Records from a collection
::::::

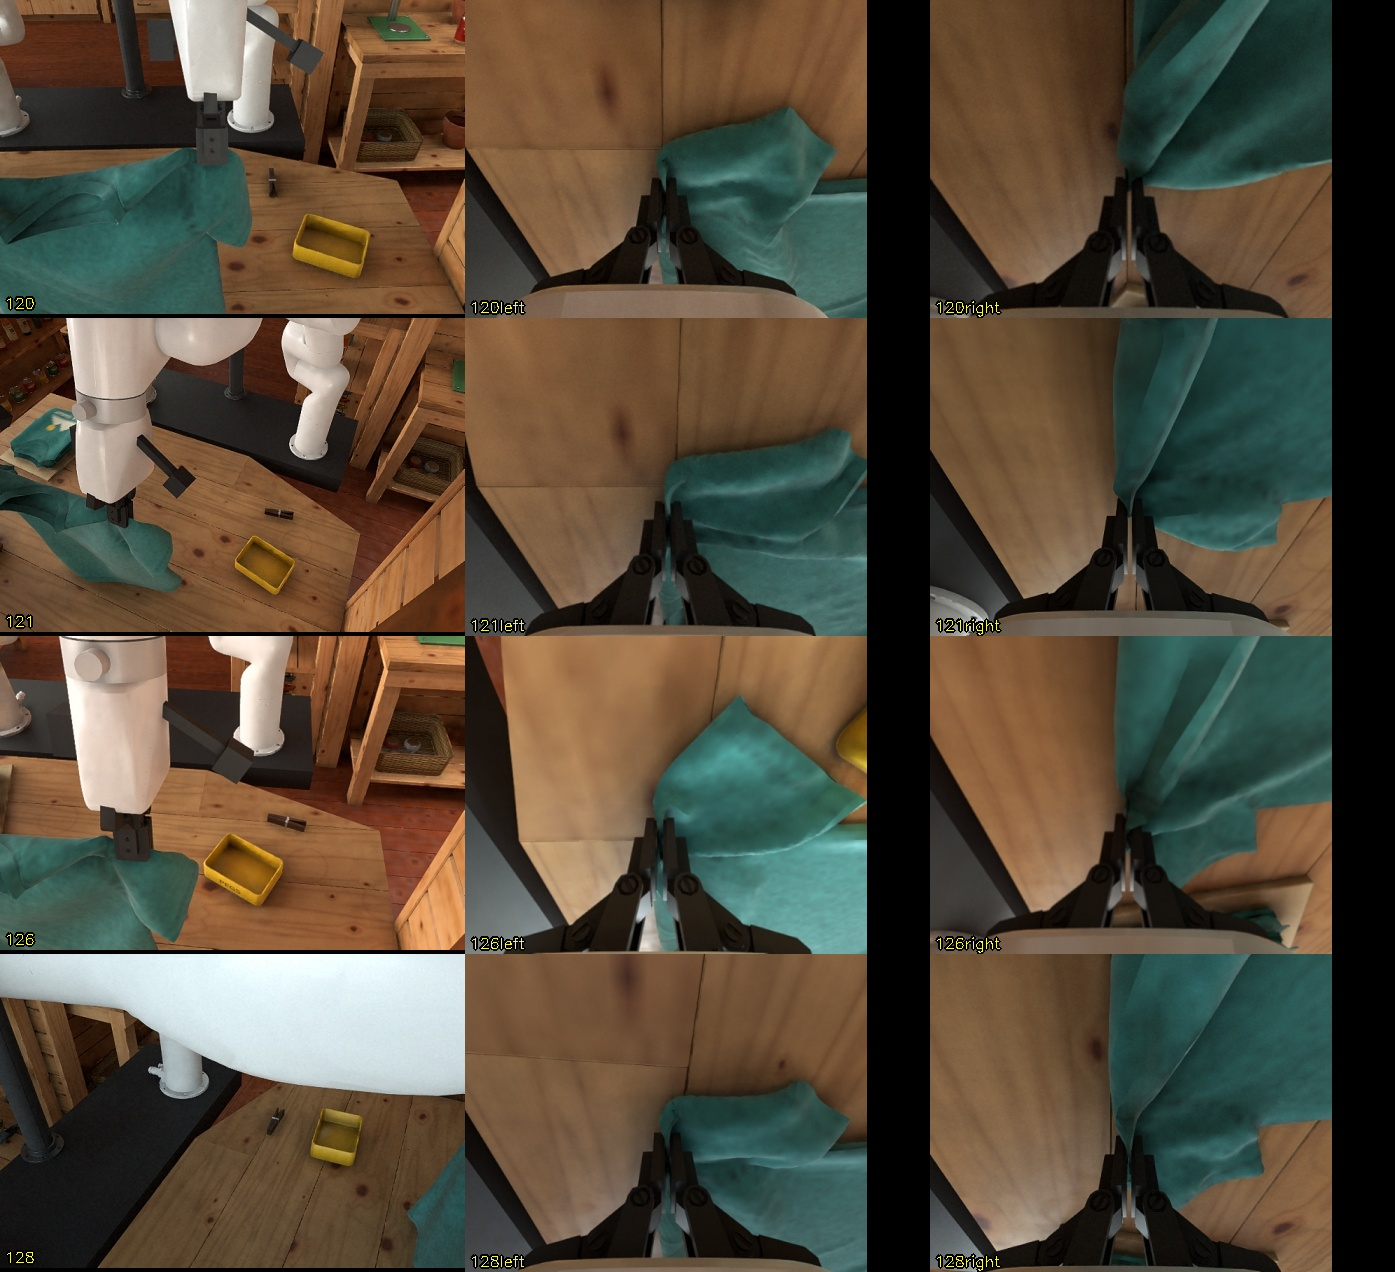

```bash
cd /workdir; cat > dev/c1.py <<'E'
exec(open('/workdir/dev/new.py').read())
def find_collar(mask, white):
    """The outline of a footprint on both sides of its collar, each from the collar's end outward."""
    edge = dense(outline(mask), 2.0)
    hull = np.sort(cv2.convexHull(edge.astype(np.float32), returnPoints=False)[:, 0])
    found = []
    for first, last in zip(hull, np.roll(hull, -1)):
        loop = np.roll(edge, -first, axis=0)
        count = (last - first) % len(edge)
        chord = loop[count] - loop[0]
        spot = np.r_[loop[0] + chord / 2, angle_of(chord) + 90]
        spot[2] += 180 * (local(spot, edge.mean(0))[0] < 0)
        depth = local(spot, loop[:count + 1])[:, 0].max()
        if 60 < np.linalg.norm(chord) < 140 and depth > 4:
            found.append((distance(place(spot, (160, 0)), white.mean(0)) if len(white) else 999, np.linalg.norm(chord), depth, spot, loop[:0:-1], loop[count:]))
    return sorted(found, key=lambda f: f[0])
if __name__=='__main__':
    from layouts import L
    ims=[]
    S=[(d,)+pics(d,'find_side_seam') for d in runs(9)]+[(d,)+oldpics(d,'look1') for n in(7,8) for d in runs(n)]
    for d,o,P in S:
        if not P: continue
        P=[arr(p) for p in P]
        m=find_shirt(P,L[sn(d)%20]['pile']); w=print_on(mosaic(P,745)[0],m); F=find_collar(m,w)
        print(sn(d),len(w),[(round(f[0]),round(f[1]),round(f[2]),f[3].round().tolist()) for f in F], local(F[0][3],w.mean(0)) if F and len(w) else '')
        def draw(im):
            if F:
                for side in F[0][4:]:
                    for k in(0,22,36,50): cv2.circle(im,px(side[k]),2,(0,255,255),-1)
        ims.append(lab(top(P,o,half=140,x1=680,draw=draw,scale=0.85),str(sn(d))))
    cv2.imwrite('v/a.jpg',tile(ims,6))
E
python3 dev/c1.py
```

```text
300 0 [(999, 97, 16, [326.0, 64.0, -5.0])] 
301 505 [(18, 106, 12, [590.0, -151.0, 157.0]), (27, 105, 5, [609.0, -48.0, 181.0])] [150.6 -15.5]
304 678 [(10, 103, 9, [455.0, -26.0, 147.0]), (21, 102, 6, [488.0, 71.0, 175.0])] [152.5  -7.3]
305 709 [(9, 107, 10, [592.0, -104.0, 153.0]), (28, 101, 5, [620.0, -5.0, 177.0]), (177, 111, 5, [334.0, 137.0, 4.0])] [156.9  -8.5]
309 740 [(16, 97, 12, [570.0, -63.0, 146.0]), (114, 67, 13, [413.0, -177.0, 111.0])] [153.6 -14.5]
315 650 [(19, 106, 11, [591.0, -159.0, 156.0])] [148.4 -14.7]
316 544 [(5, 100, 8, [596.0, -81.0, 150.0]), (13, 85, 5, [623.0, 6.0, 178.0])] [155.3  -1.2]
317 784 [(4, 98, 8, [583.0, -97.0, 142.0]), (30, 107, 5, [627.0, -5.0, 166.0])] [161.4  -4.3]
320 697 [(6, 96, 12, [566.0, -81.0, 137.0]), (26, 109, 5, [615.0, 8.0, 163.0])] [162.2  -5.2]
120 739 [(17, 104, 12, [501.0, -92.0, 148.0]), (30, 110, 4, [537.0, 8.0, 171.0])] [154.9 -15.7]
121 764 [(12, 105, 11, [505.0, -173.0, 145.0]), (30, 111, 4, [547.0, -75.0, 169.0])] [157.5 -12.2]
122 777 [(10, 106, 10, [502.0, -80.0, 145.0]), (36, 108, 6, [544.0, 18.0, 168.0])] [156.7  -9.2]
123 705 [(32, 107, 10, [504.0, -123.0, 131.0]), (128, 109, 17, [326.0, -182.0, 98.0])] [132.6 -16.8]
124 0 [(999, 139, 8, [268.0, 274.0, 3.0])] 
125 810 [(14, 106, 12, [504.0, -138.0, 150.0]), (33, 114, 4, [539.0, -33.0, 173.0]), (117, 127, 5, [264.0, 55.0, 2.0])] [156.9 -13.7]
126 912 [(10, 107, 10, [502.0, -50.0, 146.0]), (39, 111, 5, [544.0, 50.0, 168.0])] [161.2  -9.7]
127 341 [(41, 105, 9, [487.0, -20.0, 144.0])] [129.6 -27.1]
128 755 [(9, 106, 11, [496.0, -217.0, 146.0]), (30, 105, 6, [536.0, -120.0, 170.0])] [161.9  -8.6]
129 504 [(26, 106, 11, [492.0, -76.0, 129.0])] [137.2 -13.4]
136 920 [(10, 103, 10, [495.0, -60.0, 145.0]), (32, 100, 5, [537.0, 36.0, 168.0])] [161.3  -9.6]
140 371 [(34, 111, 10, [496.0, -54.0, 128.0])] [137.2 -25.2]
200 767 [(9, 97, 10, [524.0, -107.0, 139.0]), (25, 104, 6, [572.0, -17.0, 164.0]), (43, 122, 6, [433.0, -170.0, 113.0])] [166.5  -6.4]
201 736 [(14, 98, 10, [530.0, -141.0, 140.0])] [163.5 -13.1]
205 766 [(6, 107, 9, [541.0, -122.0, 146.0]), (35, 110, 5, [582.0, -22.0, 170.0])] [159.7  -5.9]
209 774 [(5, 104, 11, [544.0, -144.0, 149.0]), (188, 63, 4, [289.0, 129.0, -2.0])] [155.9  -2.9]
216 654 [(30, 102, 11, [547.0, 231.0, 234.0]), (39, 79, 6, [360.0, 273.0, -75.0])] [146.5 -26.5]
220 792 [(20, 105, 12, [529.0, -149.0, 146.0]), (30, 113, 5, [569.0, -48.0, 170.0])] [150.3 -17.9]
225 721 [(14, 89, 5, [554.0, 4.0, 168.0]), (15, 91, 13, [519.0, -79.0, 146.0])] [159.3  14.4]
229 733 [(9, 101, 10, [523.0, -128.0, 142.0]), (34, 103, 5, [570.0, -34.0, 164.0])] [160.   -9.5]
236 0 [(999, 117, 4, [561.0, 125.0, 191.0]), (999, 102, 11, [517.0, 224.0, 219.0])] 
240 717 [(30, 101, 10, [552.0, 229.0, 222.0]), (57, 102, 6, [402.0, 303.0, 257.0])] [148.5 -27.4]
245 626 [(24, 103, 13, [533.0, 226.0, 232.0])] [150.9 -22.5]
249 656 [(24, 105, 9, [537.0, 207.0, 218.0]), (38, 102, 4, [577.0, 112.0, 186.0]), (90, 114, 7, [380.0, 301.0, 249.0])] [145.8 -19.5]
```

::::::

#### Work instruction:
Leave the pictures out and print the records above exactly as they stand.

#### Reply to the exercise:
```bash
cd /workdir; cat > dev/c1.py <<'E'
exec(open('/workdir/dev/new.py').read())
def find_collar(mask, white):
    """The outline of a footprint on both sides of its collar, each from the collar's end outward."""
    edge = dense(outline(mask), 2.0)
    hull = np.sort(cv2.convexHull(edge.astype(np.float32), returnPoints=False)[:, 0])
    found = []
    for first, last in zip(hull, np.roll(hull, -1)):
        loop = np.roll(edge, -first, axis=0)
        count = (last - first) % len(edge)
        chord = loop[count] - loop[0]
        spot = np.r_[loop[0] + chord / 2, angle_of(chord) + 90]
        spot[2] += 180 * (local(spot, edge.mean(0))[0] < 0)
        depth = local(spot, loop[:count + 1])[:, 0].max()
        if 60 < np.linalg.norm(chord) < 140 and depth > 4:
            found.append((distance(place(spot, (160, 0)), white.mean(0)) if len(white) else 999, np.linalg.norm(chord), depth, spot, loop[:0:-1], loop[count:]))
    return sorted(found, key=lambda f: f[0])
if __name__=='__main__':
    from layouts import L
    ims=[]
    S=[(d,)+pics(d,'find_side_seam') for d in runs(9)]+[(d,)+oldpics(d,'look1') for n in(7,8) for d in runs(n)]
    for d,o,P in S:
        if not P: continue
        P=[arr(p) for p in P]
        m=find_shirt(P,L[sn(d)%20]['pile']); w=print_on(mosaic(P,745)[0],m); F=find_collar(m,w)
        print(sn(d),len(w),[(round(f[0]),round(f[1]),round(f[2]),f[3].round().tolist()) for f in F], local(F[0][3],w.mean(0)) if F and len(w) else '')
        def draw(im):
            if F:
                for side in F[0][4:]:
                    for k in(0,22,36,50): cv2.circle(im,px(side[k]),2,(0,255,255),-1)
        ims.append(lab(top(P,o,half=140,x1=680,draw=draw,scale=0.85),str(sn(d))))
    cv2.imwrite('v/a.jpg',tile(ims,6))
E
python3 dev/c1.py
```

```text
300 0 [(999, 97, 16, [326.0, 64.0, -5.0])] 
301 505 [(18, 106, 12, [590.0, -151.0, 157.0]), (27, 105, 5, [609.0, -48.0, 181.0])] [150.6 -15.5]
304 678 [(10, 103, 9, [455.0, -26.0, 147.0]), (21, 102, 6, [488.0, 71.0, 175.0])] [152.5  -7.3]
305 709 [(9, 107, 10, [592.0, -104.0, 153.0]), (28, 101, 5, [620.0, -5.0, 177.0]), (177, 111, 5, [334.0, 137.0, 4.0])] [156.9  -8.5]
309 740 [(16, 97, 12, [570.0, -63.0, 146.0]), (114, 67, 13, [413.0, -177.0, 111.0])] [153.6 -14.5]
315 650 [(19, 106, 11, [591.0, -159.0, 156.0])] [148.4 -14.7]
316 544 [(5, 100, 8, [596.0, -81.0, 150.0]), (13, 85, 5, [623.0, 6.0, 178.0])] [155.3  -1.2]
317 784 [(4, 98, 8, [583.0, -97.0, 142.0]), (30, 107, 5, [627.0, -5.0, 166.0])] [161.4  -4.3]
320 697 [(6, 96, 12, [566.0, -81.0, 137.0]), (26, 109, 5, [615.0, 8.0, 163.0])] [162.2  -5.2]
120 739 [(17, 104, 12, [501.0, -92.0, 148.0]), (30, 110, 4, [537.0, 8.0, 171.0])] [154.9 -15.7]
121 764 [(12, 105, 11, [505.0, -173.0, 145.0]), (30, 111, 4, [547.0, -75.0, 169.0])] [157.5 -12.2]
122 777 [(10, 106, 10, [502.0, -80.0, 145.0]), (36, 108, 6, [544.0, 18.0, 168.0])] [156.7  -9.2]
123 705 [(32, 107, 10, [504.0, -123.0, 131.0]), (128, 109, 17, [326.0, -182.0, 98.0])] [132.6 -16.8]
124 0 [(999, 139, 8, [268.0, 274.0, 3.0])] 
125 810 [(14, 106, 12, [504.0, -138.0, 150.0]), (33, 114, 4, [539.0, -33.0, 173.0]), (117, 127, 5, [264.0, 55.0, 2.0])] [156.9 -13.7]
126 912 [(10, 107, 10, [502.0, -50.0, 146.0]), (39, 111, 5, [544.0, 50.0, 168.0])] [161.2  -9.7]
127 341 [(41, 105, 9, [487.0, -20.0, 144.0])] [129.6 -27.1]
128 755 [(9, 106, 11, [496.0, -217.0, 146.0]), (30, 105, 6, [536.0, -120.0, 170.0])] [161.9  -8.6]
129 504 [(26, 106, 11, [492.0, -76.0, 129.0])] [137.2 -13.4]
136 920 [(10, 103, 10, [495.0, -60.0, 145.0]), (32, 100, 5, [537.0, 36.0, 168.0])] [161.3  -9.6]
140 371 [(34, 111, 10, [496.0, -54.0, 128.0])] [137.2 -25.2]
200 767 [(9, 97, 10, [524.0, -107.0, 139.0]), (25, 104, 6, [572.0, -17.0, 164.0]), (43, 122, 6, [433.0, -170.0, 113.0])] [166.5  -6.4]
201 736 [(14, 98, 10, [530.0, -141.0, 140.0])] [163.5 -13.1]
205 766 [(6, 107, 9, [541.0, -122.0, 146.0]), (35, 110, 5, [582.0, -22.0, 170.0])] [159.7  -5.9]
209 774 [(5, 104, 11, [544.0, -144.0, 149.0]), (188, 63, 4, [289.0, 129.0, -2.0])] [155.9  -2.9]
216 654 [(30, 102, 11, [547.0, 231.0, 234.0]), (39, 79, 6, [360.0, 273.0, -75.0])] [146.5 -26.5]
220 792 [(20, 105, 12, [529.0, -149.0, 146.0]), (30, 113, 5, [569.0, -48.0, 170.0])] [150.3 -17.9]
225 721 [(14, 89, 5, [554.0, 4.0, 168.0]), (15, 91, 13, [519.0, -79.0, 146.0])] [159.3  14.4]
229 733 [(9, 101, 10, [523.0, -128.0, 142.0]), (34, 103, 5, [570.0, -34.0, 164.0])] [160.   -9.5]
236 0 [(999, 117, 4, [561.0, 125.0, 191.0]), (999, 102, 11, [517.0, 224.0, 219.0])] 
240 717 [(30, 101, 10, [552.0, 229.0, 222.0]), (57, 102, 6, [402.0, 303.0, 257.0])] [148.5 -27.4]
245 626 [(24, 103, 13, [533.0, 226.0, 232.0])] [150.9 -22.5]
249 656 [(24, 105, 9, [537.0, 207.0, 218.0]), (38, 102, 4, [577.0, 112.0, 186.0]), (90, 114, 7, [380.0, 301.0, 249.0])] [145.8 -19.5]
```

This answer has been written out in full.